Submitter: Joeri van Leeuwen
Description: What do engineers who work with long-distance optical fiber data transport, have in common with astronomers who study fast transients? They both need to watch out for dispersion. The speed of light is only c in vacuum. In any other medium it will be lower, and especially so at longer wavelengths. In fiber optics, the medium is the glass. For the pulses emitted by fast radio bursts (FRBs) and pulsars, the medium consists of those lonely free electrons that float between all the stars and galaxies. This medium is what normally we call "the vacuum of space" and there is only a few handful of electons per liter of space. But the sight lines are very long, so the delays add up (as shown in this animation). And so, for LOFAR, the effect may end up being so strong that intrinsically bright pulses get smeared out within even a single LOFAR channel.

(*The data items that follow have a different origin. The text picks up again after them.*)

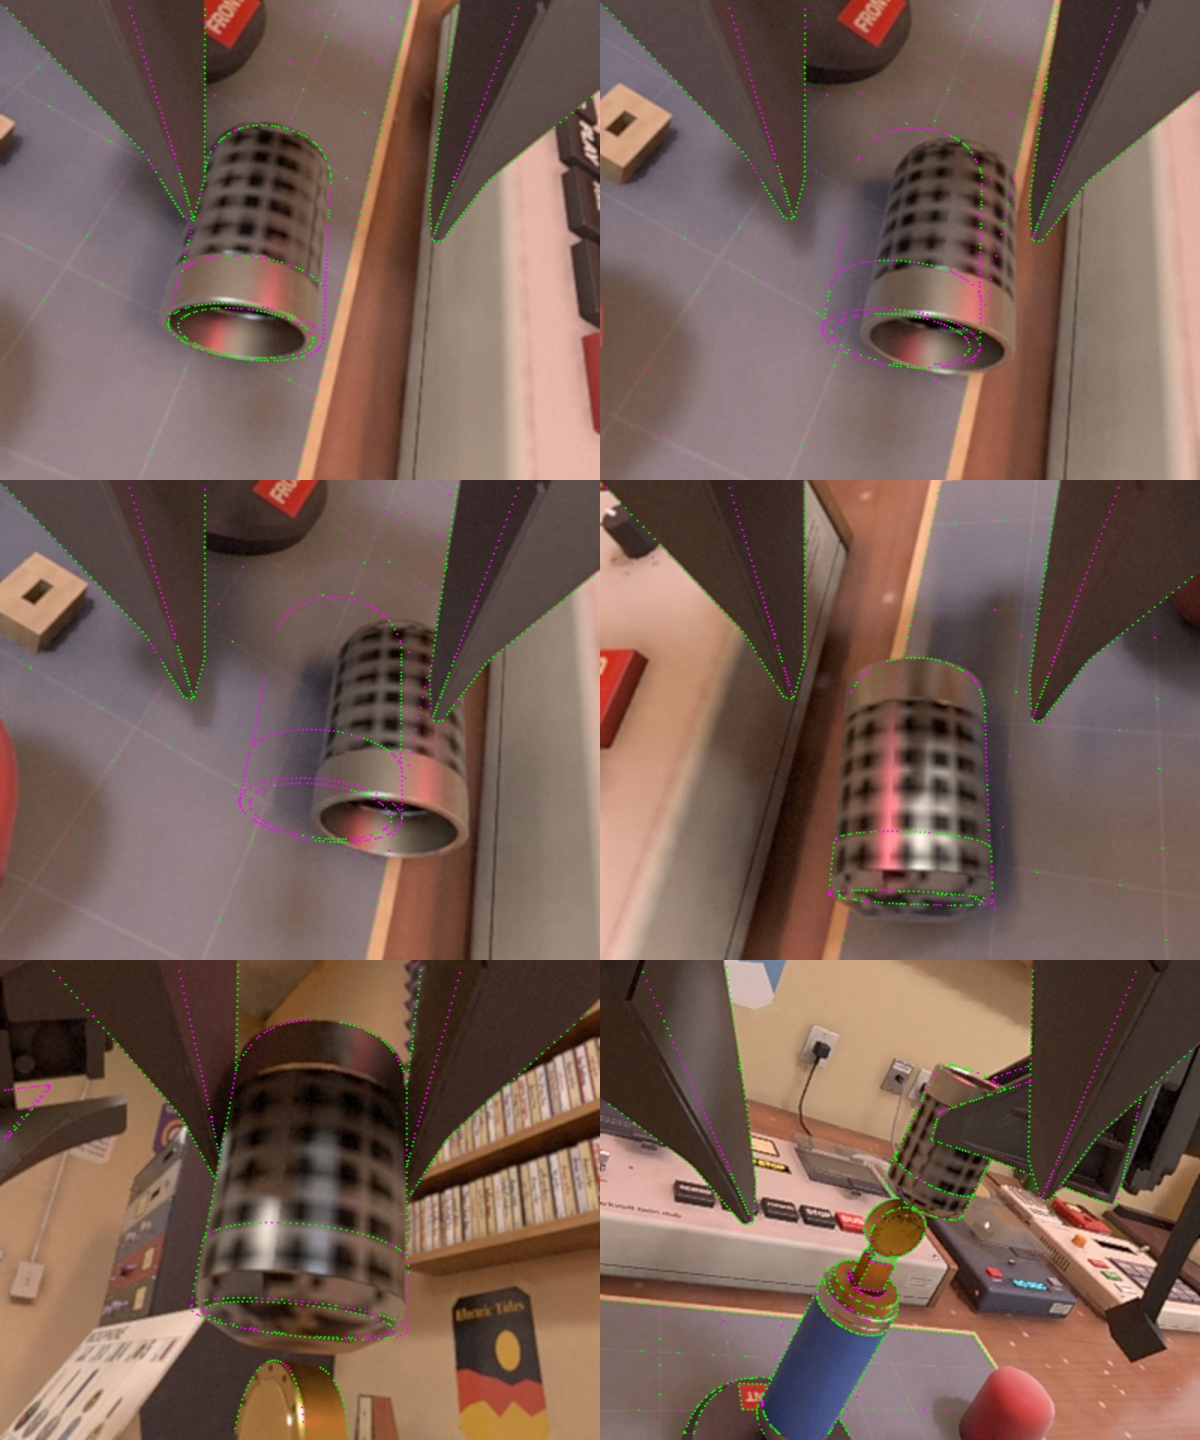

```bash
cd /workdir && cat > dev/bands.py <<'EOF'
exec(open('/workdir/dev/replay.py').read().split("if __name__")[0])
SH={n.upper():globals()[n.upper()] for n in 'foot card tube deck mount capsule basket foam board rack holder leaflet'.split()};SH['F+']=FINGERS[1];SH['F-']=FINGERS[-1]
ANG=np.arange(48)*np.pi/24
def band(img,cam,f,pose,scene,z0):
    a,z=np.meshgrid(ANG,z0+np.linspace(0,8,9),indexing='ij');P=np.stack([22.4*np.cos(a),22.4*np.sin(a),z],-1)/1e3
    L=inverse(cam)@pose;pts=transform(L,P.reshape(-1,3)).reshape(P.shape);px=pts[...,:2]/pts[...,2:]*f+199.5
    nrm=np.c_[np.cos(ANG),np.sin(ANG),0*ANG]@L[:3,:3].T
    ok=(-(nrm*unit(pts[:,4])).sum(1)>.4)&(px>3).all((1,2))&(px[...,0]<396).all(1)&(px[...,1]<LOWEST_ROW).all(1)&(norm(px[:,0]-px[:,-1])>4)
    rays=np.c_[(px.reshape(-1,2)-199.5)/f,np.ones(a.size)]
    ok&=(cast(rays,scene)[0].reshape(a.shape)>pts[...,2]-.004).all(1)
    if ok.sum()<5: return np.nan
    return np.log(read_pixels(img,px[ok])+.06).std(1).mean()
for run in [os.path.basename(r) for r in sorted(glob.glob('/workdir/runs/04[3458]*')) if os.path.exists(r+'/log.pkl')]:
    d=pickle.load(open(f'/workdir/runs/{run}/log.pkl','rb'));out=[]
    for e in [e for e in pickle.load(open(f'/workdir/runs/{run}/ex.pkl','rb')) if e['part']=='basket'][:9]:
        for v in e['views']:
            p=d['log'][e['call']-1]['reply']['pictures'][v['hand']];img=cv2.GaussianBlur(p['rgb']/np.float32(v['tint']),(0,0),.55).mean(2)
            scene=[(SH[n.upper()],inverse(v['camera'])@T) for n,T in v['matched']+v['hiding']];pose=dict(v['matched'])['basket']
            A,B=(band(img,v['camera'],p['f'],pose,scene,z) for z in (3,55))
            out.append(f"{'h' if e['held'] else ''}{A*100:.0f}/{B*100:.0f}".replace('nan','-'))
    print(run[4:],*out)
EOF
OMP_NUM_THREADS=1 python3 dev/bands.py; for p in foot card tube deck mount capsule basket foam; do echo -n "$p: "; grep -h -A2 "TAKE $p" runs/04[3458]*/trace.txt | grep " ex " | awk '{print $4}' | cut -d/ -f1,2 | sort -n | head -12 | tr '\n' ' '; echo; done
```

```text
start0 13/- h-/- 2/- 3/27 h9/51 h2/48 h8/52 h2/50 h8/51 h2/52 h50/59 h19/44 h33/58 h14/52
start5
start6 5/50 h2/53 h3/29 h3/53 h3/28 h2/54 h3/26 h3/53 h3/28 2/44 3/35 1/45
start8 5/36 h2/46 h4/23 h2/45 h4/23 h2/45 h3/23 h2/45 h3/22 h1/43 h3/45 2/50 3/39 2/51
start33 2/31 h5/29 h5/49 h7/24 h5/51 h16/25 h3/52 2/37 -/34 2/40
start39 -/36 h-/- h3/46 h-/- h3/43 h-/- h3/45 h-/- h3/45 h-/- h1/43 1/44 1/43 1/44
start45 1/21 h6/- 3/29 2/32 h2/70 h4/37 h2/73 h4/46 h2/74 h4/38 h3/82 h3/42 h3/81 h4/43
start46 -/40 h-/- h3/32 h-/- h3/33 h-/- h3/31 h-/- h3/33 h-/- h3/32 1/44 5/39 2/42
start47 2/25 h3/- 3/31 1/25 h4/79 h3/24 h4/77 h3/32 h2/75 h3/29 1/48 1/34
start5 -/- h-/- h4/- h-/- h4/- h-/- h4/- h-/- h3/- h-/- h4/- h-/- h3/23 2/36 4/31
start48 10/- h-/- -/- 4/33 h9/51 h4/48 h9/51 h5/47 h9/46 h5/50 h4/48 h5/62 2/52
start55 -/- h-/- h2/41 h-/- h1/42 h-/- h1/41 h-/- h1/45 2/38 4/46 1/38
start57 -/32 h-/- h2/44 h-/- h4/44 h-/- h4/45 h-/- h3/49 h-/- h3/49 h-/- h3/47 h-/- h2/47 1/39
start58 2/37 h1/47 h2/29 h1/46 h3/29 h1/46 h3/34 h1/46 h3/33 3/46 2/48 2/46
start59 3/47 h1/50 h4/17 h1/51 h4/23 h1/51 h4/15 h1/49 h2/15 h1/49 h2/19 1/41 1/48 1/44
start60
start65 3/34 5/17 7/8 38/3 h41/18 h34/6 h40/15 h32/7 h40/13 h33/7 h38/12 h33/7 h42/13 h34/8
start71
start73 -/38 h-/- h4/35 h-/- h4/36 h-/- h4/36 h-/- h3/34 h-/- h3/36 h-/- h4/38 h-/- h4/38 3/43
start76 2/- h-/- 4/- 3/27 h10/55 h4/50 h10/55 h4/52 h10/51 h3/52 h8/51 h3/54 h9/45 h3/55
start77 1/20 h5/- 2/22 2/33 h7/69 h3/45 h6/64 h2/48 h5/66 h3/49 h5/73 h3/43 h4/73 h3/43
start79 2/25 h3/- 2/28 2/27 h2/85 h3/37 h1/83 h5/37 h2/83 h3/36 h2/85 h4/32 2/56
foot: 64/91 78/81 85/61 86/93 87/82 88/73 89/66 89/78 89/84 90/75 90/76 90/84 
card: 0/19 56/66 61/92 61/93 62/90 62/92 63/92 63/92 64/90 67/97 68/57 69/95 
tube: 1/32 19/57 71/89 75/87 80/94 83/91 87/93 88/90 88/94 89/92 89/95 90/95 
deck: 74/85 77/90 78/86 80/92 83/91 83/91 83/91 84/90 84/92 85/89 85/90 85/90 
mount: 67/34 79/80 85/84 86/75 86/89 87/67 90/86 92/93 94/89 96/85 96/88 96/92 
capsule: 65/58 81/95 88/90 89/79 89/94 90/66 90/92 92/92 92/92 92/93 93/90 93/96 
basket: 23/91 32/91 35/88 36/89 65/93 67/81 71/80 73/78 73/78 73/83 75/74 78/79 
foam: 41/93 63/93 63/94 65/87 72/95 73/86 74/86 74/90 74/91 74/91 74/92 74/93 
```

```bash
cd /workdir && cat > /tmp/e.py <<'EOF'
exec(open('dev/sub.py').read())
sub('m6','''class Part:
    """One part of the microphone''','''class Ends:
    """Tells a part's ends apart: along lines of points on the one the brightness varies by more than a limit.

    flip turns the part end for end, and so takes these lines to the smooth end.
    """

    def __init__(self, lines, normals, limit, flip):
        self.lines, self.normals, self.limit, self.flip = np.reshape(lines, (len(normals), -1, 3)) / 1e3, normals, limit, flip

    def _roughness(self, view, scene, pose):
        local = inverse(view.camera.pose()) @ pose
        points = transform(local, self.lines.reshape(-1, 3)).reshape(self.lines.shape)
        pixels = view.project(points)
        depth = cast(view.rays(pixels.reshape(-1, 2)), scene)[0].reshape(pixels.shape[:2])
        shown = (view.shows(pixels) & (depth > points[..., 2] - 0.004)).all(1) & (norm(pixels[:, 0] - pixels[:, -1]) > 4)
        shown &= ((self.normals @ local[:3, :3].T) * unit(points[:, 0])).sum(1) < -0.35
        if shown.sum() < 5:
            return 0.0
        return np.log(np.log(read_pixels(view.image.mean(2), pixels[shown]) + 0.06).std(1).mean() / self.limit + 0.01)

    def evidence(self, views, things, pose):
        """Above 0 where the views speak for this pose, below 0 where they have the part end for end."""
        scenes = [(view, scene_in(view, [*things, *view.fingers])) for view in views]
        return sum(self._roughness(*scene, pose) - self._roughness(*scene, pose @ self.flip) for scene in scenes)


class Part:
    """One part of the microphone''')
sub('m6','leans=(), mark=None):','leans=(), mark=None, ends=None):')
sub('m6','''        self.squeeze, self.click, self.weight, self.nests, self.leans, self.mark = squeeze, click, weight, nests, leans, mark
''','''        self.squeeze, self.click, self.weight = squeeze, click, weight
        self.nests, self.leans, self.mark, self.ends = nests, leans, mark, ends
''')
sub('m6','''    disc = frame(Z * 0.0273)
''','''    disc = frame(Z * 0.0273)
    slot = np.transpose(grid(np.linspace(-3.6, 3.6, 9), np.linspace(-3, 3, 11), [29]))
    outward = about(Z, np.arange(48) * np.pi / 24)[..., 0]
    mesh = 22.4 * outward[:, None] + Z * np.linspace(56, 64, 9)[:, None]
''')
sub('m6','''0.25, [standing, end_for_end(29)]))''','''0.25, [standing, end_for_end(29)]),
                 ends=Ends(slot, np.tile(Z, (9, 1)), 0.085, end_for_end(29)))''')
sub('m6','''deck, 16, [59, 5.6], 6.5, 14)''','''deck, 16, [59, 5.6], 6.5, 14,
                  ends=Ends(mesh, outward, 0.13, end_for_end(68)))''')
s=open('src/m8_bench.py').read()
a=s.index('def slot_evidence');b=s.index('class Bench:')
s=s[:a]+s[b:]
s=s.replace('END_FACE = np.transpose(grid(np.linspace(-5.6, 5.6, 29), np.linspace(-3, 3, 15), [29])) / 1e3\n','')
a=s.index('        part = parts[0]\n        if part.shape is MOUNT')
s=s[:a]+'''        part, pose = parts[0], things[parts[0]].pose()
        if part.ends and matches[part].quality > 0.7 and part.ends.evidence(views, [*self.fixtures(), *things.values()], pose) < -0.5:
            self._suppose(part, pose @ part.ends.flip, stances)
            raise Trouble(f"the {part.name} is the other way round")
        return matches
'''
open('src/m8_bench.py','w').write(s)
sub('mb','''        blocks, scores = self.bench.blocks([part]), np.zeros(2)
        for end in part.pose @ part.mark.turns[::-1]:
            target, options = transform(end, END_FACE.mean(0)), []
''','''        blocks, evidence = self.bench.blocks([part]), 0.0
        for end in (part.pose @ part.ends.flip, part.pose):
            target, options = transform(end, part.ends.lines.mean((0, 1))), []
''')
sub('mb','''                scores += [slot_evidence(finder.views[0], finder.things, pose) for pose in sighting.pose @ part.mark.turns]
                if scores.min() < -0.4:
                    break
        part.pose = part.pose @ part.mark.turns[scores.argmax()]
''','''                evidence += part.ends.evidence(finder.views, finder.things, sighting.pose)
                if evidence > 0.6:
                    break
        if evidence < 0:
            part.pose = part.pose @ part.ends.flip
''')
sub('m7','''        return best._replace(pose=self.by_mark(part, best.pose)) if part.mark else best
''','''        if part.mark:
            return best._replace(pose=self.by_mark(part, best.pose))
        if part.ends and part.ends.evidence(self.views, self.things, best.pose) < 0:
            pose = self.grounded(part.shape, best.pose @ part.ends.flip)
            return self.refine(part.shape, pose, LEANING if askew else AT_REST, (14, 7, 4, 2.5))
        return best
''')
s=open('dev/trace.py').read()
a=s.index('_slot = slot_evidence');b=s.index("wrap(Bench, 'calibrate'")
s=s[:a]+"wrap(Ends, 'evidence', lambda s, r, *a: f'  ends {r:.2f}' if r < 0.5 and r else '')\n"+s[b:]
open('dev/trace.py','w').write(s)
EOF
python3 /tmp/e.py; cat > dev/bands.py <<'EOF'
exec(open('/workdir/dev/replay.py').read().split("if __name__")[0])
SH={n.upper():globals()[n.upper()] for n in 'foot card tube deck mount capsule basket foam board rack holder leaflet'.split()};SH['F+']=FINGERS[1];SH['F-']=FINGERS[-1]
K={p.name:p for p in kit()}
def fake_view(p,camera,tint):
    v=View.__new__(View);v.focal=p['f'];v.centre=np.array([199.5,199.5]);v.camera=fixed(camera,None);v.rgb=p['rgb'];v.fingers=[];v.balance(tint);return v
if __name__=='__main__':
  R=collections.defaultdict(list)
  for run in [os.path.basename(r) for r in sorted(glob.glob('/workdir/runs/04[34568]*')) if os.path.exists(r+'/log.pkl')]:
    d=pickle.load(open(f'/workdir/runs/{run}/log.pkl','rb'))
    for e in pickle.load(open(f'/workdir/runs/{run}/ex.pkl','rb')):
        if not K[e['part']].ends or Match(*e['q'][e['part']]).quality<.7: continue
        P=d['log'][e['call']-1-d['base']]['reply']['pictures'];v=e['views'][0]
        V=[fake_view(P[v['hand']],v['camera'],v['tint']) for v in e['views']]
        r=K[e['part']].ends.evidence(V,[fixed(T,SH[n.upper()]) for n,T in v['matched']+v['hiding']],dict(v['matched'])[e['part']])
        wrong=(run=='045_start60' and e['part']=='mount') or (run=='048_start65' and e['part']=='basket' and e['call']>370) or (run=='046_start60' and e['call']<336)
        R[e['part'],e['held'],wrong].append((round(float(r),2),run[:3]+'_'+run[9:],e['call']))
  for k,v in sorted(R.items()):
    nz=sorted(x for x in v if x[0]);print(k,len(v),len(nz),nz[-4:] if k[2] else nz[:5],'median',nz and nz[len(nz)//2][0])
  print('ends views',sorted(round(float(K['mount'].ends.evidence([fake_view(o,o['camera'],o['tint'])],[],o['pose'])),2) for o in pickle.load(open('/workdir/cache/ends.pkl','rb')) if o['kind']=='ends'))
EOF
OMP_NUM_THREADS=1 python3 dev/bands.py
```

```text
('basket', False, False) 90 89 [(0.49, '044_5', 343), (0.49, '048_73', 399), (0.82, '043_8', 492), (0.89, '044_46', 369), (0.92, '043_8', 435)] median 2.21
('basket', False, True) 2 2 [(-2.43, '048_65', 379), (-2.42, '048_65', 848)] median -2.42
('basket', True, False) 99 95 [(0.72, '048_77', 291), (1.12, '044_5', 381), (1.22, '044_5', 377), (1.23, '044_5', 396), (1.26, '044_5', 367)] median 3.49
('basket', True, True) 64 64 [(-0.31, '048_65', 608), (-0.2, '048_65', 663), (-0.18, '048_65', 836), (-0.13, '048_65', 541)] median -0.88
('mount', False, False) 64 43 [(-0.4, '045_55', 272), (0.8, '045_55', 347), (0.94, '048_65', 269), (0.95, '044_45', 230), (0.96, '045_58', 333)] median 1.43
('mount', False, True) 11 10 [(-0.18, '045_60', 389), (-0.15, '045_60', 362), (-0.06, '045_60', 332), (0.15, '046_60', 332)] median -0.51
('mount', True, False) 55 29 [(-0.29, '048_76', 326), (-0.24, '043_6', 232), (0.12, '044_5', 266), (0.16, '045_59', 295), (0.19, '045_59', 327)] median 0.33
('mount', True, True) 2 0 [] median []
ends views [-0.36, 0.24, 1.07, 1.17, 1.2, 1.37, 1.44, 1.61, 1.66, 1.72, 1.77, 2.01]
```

For that reason our paper on searching for pulsars in M31, which appeared on 28 Jan, contains a model for the free electrons within M31 (the Image, above). Potentially, the medium within M31 was already so dense (a high "DM", as noted on the gray scale bar) that the radio pulsar emission would be much blurred before it could escape the Andromeda Galaxy. Fortunately we conclude that the dispersive delay introduced in that galaxy is not enough to blind LOFAR for pulsars there.